Most people do not need to know about or accept evolution to live a good life. Typically the problems come when religion and science spill over into the social realms of education and healthcare and people want to perpetuate their particular positions at the expense of someone elses.
I'm don't consider education and healthcare to be social realms beyond the legitimate reach of science. I don't care what your religious beliefs are, but if they try to rewrite text books that my kids will be taught from in such a way as to imply that evolution is only one possible explanation for the diversity of life, then I will object loudly and repeatedly. Likewise, if someone's religion prevents me from filling a prescription at a pharmacy, or someone refuses to vaccinate their kids (who go to school with mine, and ride the same subway as us) I will raise holy hell.

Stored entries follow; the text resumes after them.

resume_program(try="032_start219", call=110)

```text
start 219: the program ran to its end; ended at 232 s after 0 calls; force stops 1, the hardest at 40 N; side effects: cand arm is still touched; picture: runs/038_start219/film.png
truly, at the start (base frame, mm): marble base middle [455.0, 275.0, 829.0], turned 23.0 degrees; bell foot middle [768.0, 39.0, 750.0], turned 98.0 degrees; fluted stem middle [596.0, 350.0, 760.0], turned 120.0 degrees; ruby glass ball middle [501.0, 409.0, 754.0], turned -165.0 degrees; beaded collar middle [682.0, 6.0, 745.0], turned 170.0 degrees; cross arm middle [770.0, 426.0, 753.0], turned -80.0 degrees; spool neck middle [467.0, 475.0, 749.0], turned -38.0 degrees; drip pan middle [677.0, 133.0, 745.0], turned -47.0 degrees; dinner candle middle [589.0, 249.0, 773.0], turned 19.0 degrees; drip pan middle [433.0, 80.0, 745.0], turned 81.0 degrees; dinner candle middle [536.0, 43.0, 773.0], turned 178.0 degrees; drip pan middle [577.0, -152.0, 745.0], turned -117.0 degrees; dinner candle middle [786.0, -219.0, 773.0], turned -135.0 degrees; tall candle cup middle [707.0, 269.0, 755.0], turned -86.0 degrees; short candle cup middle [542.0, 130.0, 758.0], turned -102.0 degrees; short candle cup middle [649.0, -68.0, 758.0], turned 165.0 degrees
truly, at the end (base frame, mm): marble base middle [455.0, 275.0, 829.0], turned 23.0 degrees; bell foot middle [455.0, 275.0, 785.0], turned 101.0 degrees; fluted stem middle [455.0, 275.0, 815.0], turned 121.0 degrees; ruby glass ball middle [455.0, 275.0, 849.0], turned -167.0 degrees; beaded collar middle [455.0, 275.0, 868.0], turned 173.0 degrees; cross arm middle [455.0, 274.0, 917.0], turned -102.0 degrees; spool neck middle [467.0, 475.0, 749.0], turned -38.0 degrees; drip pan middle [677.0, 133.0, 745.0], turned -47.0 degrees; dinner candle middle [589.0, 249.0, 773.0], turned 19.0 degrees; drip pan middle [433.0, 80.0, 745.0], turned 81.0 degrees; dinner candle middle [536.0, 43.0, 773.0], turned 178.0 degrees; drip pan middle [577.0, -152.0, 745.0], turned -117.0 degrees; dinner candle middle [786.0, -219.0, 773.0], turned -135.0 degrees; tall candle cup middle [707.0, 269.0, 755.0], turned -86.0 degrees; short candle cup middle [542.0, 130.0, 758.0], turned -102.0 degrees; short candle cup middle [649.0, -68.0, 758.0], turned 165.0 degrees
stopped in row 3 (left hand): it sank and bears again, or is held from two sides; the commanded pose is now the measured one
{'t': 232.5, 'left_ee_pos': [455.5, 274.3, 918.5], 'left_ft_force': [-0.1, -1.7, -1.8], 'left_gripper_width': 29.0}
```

I can't stand the fact that 1/5 of my tax dollars goes straight to the US Department of Defense [defense against what???], but I'm not able to conscientiously object, and withhold my portion of the social contract. Why should those who disagree with me, on religious grounds, be able to withhold their end?
EDIT:
I missed something important in the end of BirdJaguar's post - the qualifier "at the expense of someone else's". Nobody suffers from the truth except those who may be hurt by it. The fact of evolution doesn't hurt any human being on the planet - if anything, it only serves to unite us more profoundly than cultural (or social) mechanisms possibly could. It is a scientific fact that every human alive today is genetically related to every other human who has ever lived: how can that possibly be something not worth promoting?!